La selección de México ha dado un golpe de autoridad en su propio terreno. Tras un enfrentamiento táctico y de alta intensidad frente a Corea del Sur, el conjunto azteca se ha posicionado como el rival a batir en el Grupo A del Mundial 2026. Con una victoria por la mínima (1-0), el combinado nacional no solo suma tres puntos de oro, sino que proyecta una solvencia defensiva que ilusiona a la afición de cara a la fase de eliminación directa.
Un triunfo estratégico ante la potencia asiática
El duelo contra el cuadro surcoreano no fue sencillo. México supo gestionar los tiempos del partido, neutralizando la velocidad característica de los asiáticos y aprovechando una de las pocas oportunidades claras para sellar el marcador. Este resultado es determinante, ya que deja a Corea del Sur en una posición vulnerable, obligándoles a buscar una victoria épica en la última jornada si desean mantener vivas sus esperanzas de clasificación.

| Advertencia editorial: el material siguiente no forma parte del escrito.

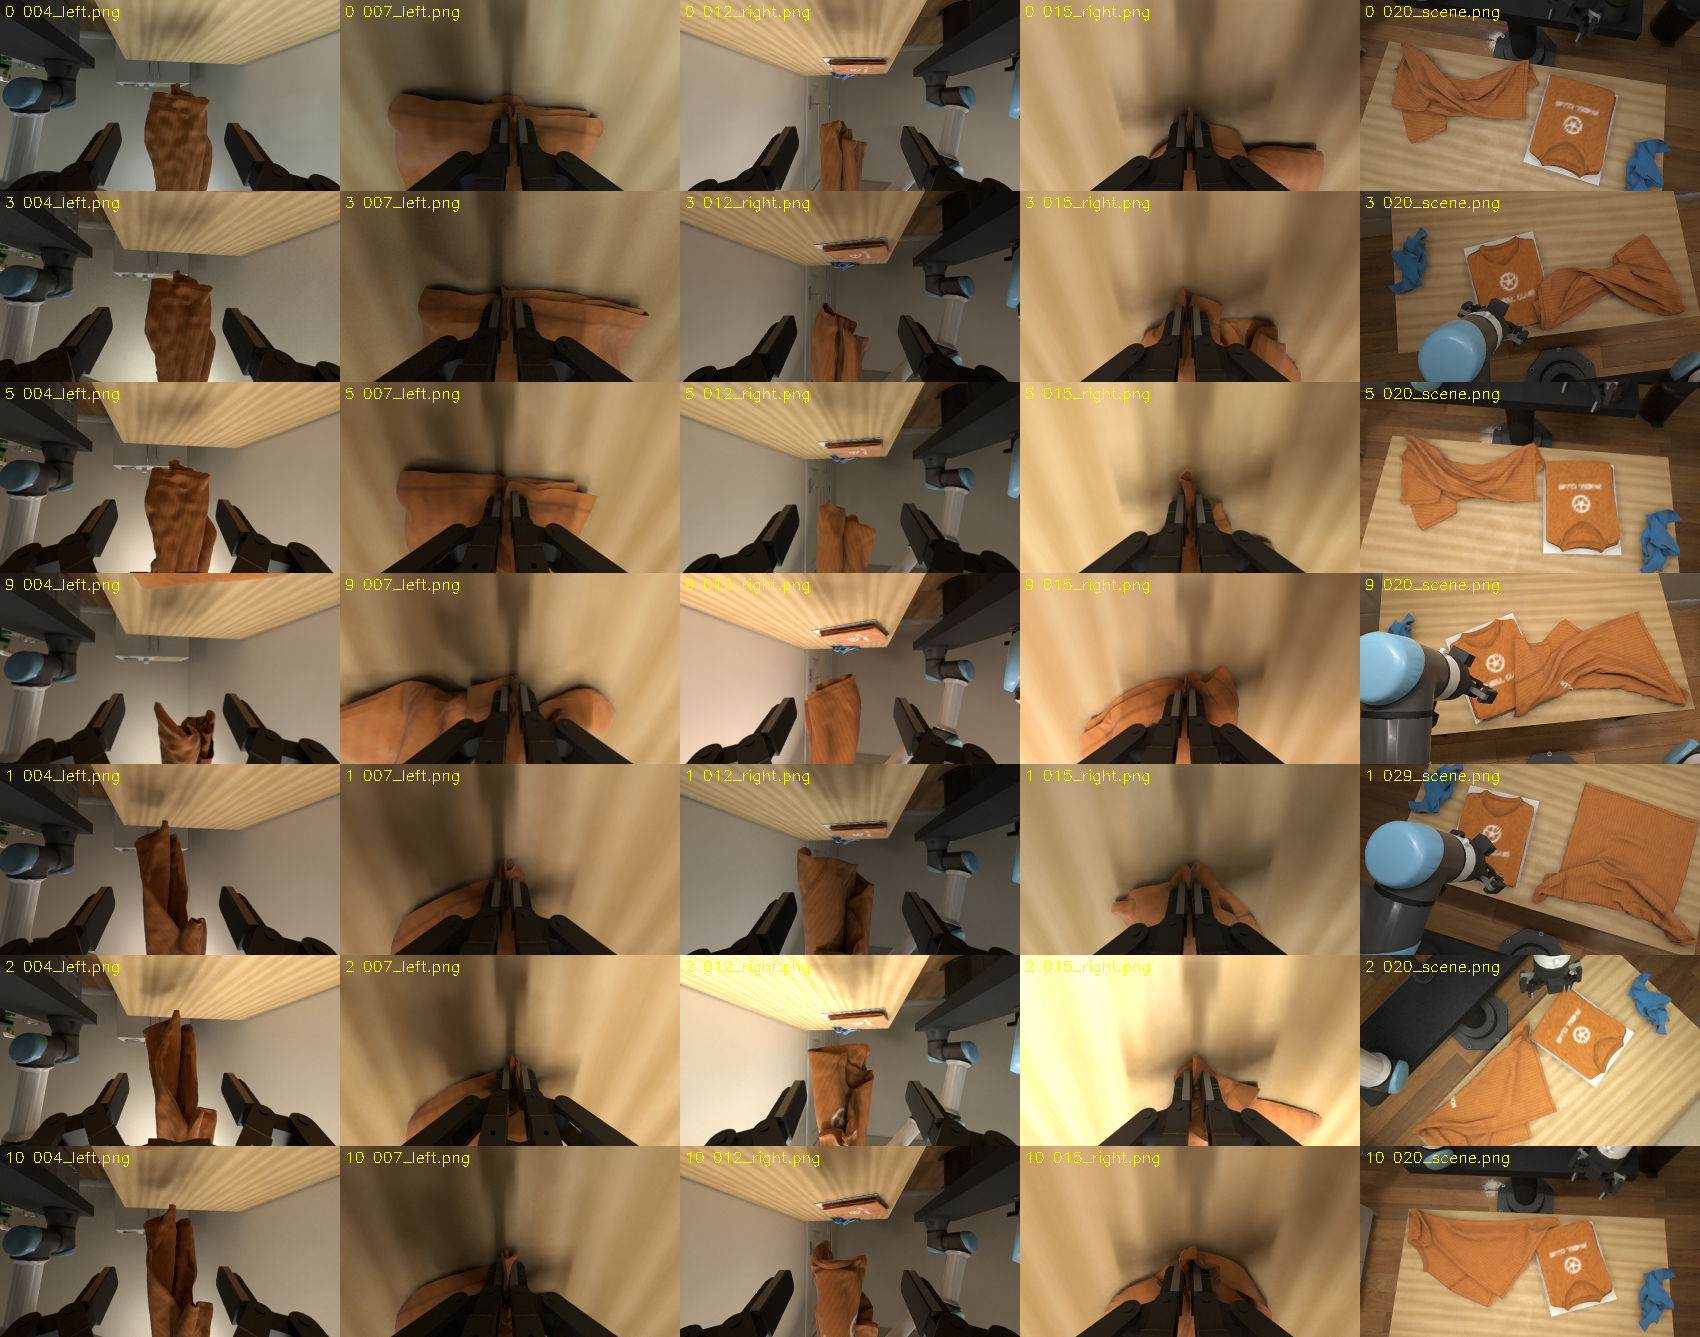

Para el equipo mexicano, este triunfo representa mucho más que puntos en la tabla. Es la consolidación de un proyecto que busca trascender en una edición donde la localía juega un papel psicológico fundamental. Al asegurar su dominio en el sector, el Tri empieza a mirar de reojo los posibles cruces de dieciseisavos de final, un paso necesario en este nuevo formato de competición extendida.
El fin del maleficio en el debut y el peso de la historia
El camino en este certamen comenzó rompiendo barreras estadísticas. Por primera vez en siete intentos, México logró salir victorioso en su partido inaugural. Este hito es especialmente relevante considerando que el país está haciendo historia al ser la primera nación que organiza tres ediciones de la Copa del Mundo (1970, 1986 y 2026). Sin embargo, a diferencia de las citas anteriores, esta vez la responsabilidad de la sede compartida con Estados Unidos y Canadá añade una capa extra de complejidad logística y competitiva.
- 1970: Primera experiencia como anfitrión único.
- 1986: Consolidación del Estadio Azteca como catedral del fútbol.
- 2026: Liderazgo en una organización trinacional sin precedentes.
Tablas en Atlanta: Sudáfrica y República Checa se mantienen con vida
Mientras México celebraba su éxito, en el Mercedes-Benz Stadium se vivía un duelo de contrastes. República Checa y Sudáfrica firmaron un empate 1-1 que deja el grupo totalmente abierto para los tres perseguidores. Los checos, representantes de la UEFA, dominaron la posesión y el ritmo durante los primeros compases, pero se toparon con una resistencia física imponente por parte del conjunto africano.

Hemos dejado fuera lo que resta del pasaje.